Referee Matches Arsenal Won Drawn Lost
Martin Atkinson 27 4 2 0 2
Mark Clattenberg 27 3 2 1 0
Mike Dean 27 4 2 2 0
Phil Dowd 27 1 1 0 0
Roger East 5 0
Chris Foy 23 1 1 0 0
Kevin Friend 18 1 1 0 0
Michael Jones 18 2 1 0 1
Robert Madley 5 0
Andre Marriner 26 3 2 0 1
Lee Mason 26 4 2 2 0
Jonathan Moss 23 3 3 0 0
Michael Oliver 27 3 1 0 2
Craig Pawson 10 0
Lee Probert 21 4 3 1 0
Neil Swarbrick 20 2 2 0 0
Anthony Taylor 19 1 0 0 1
Howard Webb 31 2 1 1 0

 

So stand out numbers :-

• Lee Probert has refereed Arsenal 4 times out of his 21 game total (and we have him again in the cup final) that is nearly 20% of his total workload a ridiculous percentage of his games.

• We didn’t lose any of the four games with Dean in charge – a major change from recent years. Mind you he still didn’t give us a penalty so no change there.

• The ‘make weight’ triumvirate of East/Madley/Pawson weren’t trusted with a single game involving Arsenal. Of the teams in the top five; East did two Everton games, Madley did one Everton game and Pawson did one Liverpool and one Everton game.

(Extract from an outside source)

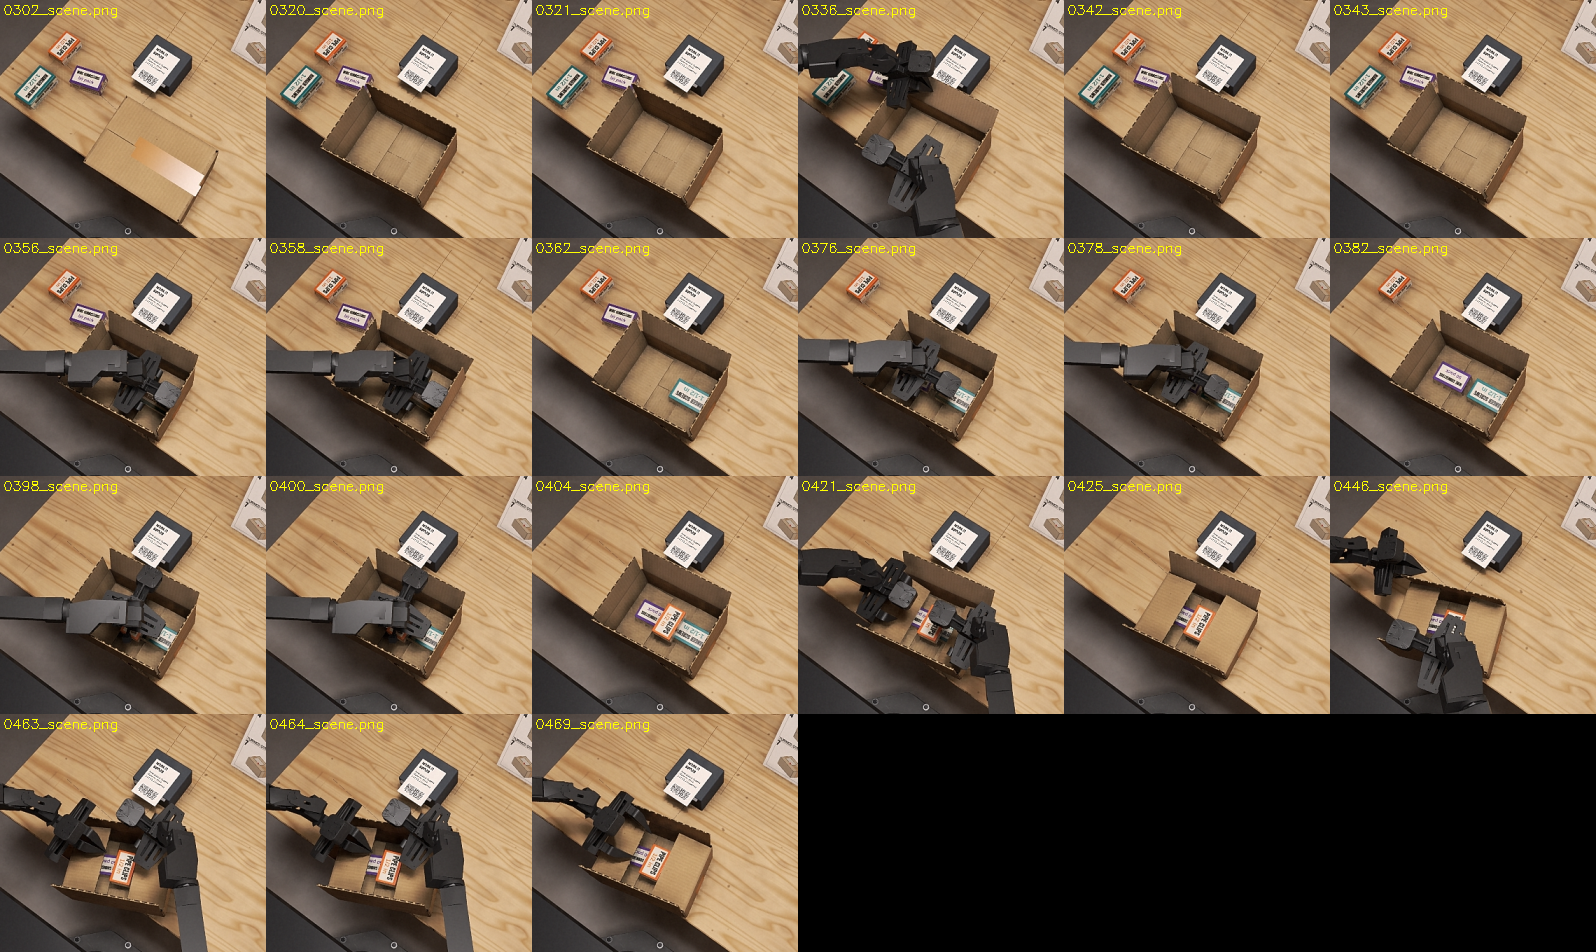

• The busiest of all referees Howard Webb was only allocated to Arsenal twice, of the other top 5, he did City , Liverpool and Everton three times and Chelsea four.

• We had four visits from each of Atkinson, Dean, Probert and Mason and three from Clattenberg, Marriner, Moss and Oliver. In total that is 25 of our 38 games refereed by officials who have a reputation of being anti-Arsenal. I have excluded Moss from these figures as he had one of the lowest anti-Arsenal bias figures from last year.

• ‘Bogey’ referees this year were Taylor (100% loss and a disgraceful display of refereeing on opening day); Oliver (two losses out of three games) and Atkinson (two losses out of four including the awful refereeing of the 6-3 loss at City).

This series continues…

17 Replies to “Season Review of Referees 2013-2014 – Part 1. The bogeymen and the makeweights”

  1. https://mobile.twitter.com/footballisfixed

    Another source giving out similar info on the ref situation. Scroll down, he believes arsenal come in at number 20 in terms of ref bias. Interesting the way Pulis is so favoured wherever he goes, if this implying the LMA might have some influence with refs? And on that subject, how on earth did Pulis get LMA prem manager of the year, seems like the LMA heavily favours the home grown managers these days.

  2. Sorry, nothing to do with your bogey men Andrew, but it would get lost in the debate being paid for by ManCity about how bad ManCity is.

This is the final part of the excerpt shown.